Do exame precedente resulta que dois sistemas contraditórios e inimigos dividem atualmente o mundo do pensamento. Sob esse ponto de vista, a nossa época é de perturbação e transição. A fé religiosa entibia-se e as grandes linhas da filosofia do futuro não aparecem senão a uma minoria de pesquisadores.


Certamente, a época em que vivemos é grande pela soma dos progressos realizados. A civilização hodierna, potentemente aparelhada, transformou a face da Terra; aproximou os povos, suprimindo as distâncias. A instrução derramou-se, as instituições aprimoraram-se. O direito substituiu o privilégio; a liberdade triunfa do espírito de rotina e do princípio de autoridade. Uma grande batalha empenha-se entre o passado, que não quer morrer, e o futuro, que faz esforços por vir à vida. Em favor dessa luta, o mundo agita-se e marcha; um impulso irresistível arrasta-o, e o caminho percorrido, os resultados adquiridos fazem-nos pressagiar conquistas mais admiráveis, mais maravilhosas ainda.

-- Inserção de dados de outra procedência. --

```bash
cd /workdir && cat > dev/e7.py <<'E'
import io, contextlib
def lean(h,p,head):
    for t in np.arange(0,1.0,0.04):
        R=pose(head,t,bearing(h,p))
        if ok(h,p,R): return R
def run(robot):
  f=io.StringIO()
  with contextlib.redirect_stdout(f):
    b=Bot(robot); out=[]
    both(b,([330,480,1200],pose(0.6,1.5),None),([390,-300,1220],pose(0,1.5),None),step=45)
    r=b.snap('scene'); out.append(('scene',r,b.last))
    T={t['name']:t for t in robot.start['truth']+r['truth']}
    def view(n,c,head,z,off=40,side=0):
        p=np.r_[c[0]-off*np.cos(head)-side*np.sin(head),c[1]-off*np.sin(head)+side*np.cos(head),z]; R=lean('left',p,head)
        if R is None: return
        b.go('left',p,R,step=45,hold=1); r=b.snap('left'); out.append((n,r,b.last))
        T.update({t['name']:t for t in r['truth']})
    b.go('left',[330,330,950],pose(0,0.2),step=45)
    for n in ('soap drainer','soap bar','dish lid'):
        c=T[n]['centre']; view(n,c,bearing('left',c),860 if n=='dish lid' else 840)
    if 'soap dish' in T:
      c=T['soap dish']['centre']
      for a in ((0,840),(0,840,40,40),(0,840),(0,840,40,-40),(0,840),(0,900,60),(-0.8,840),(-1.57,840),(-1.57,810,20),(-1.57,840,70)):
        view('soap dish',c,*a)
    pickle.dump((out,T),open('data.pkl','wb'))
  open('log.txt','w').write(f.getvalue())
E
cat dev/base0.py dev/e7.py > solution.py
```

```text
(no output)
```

Mas, se os progressos efetuados na ordem física e na ordem intelectual são notáveis, é, pelo contrário, nulo o adiantamento moral. Neste ponto, o mundo parece antes recuar; as sociedades humanas, febrilmente absorvidas pelas questões políticas, pelas atividades industriais e financeiras, sacrificam os seus interesses morais ao bem-estar material. Se a obra da civilização aparece-nos sob magníficos aspectos, nem por isso, como todas as coisas humanas, deixa de ter sombras por baixo. Sem dúvida, ela conseguiu, até certo ponto, melhorar as condições da existência, mas multiplicou as necessidades à força de satisfazê-las; aguçando os apetites, os desejos, favoreceu igualmente o sensualismo e aumentou a depravação. O amor do prazer, do luxo, das riquezas tornou-se mais e mais ardente. Quer-se adquirir; quer-se possuir a todo custo.


Daí essas especulações deprimentes que se ostentam à luz do dia. Daí esse rebaixamento dos caracteres e das consciências, esse culto fervoroso que se presta à fortuna, verdadeiro ídolo, cujos altares substituíram os das divindades derribadas.


A Ciência e a indústria centuplicaram as riquezas da Humanidade, porém tais riquezas só aproveitaram a uma insignificante parte de seus membros. A sorte dos pequenos ficou precária e a fraternidade ocupa maior espaço nos discursos do que nos corações. No meio das cidades opulentas ainda se pode morrer de fome. As fábricas, as aglomerações obreiras tornaram-se focos de corrupção física e moral, como se fossem infernos do trabalho.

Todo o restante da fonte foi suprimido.